Apa alasan Ahok pernah menghentikan pemberian dana hibah ke Bamus Betawi? Apakah ada sentiman pribadi atau alasan lainnya? Simak di bawah ini.
- Tim WowKeren
- Jumat, 25 November 2016 - 14:44 WIB
WowKeren - Alasan Basuki Tjahaja Purnama atau Ahok enggan mengambil masa cuti kampanyenya telah terungkap. Ahok berniat mengawal Anggaran Pendapatan Belanja Daerah (APBD), terlebih lagi beberapa proyek yang ia gagas mulai mental.
Pelaksana Tugas (Plt) Gubernur DKI Sumarsono kini juga mengubah Kebijakan Umum Anggaran dan Plafon Prioritas Anggaran Sementara (KUA-PPAS) APBD DKI 2017. Akibat dari perubahan ini adalah dana hibah ke Badan Musyawarah (Bamus) Betawi. Soni memutuskan tetap menganggarkan hibah untuk Bamus Betawi. Padahal, Ahok sempat menghentikan pemberian dana hibah itu karena Bamus Betawi dianggap bersikap politis dengan menyatakan Gubernur DKI harus orang Betawi.
Ahok juga menilai, para tokoh Bamus Betawi juga pernah melontarkan ungkapan kebencian pada saat Lebaran Betawi. "Itu sudah melanggar Pancasila dan UUD 1945. Dia bilang Jakarta harus Betawi yang jadi gubernur dia. Itu sudah enggak betul," kata Ahok saat itu.

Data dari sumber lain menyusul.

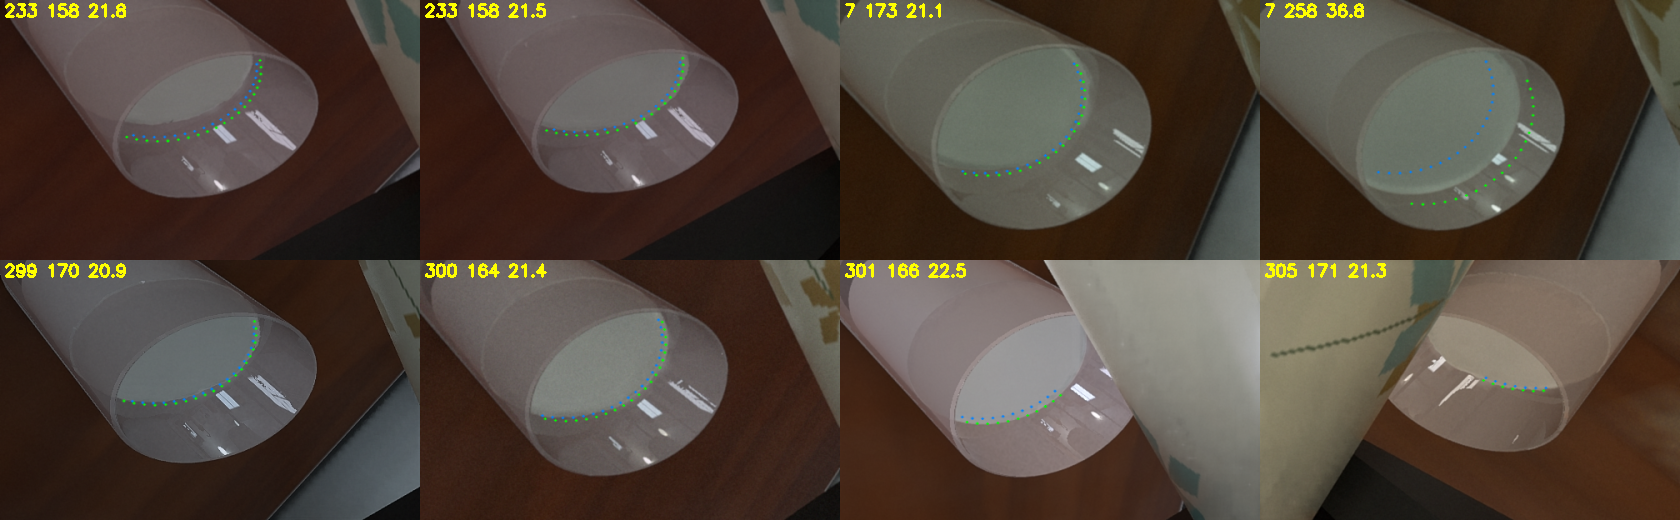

Berbeda dengan Soni. Menurut Soni, menghentikan dana hibah terhadap Bamus Betawi bukan hal tepat karena hal itu menyangkut kebudayaan yang menjadi sejarah Jakarta. Jika ada masalah dengan Bamus Betawi, Soni menilai, permasalahan itu diselesaikan dengan cara dialog, bukan dengan menghentikan dana hibah.
Sekedar informasi, tahun 2016 Bamus Betawi memperoleh dana hibah Rp 2,5 miliar dari APBD-P DKI 2016. Rencananya, Bamus Betawi akan mendapatkan dana hibah sebesar Rp5 miliar dari APBD DKI 2017.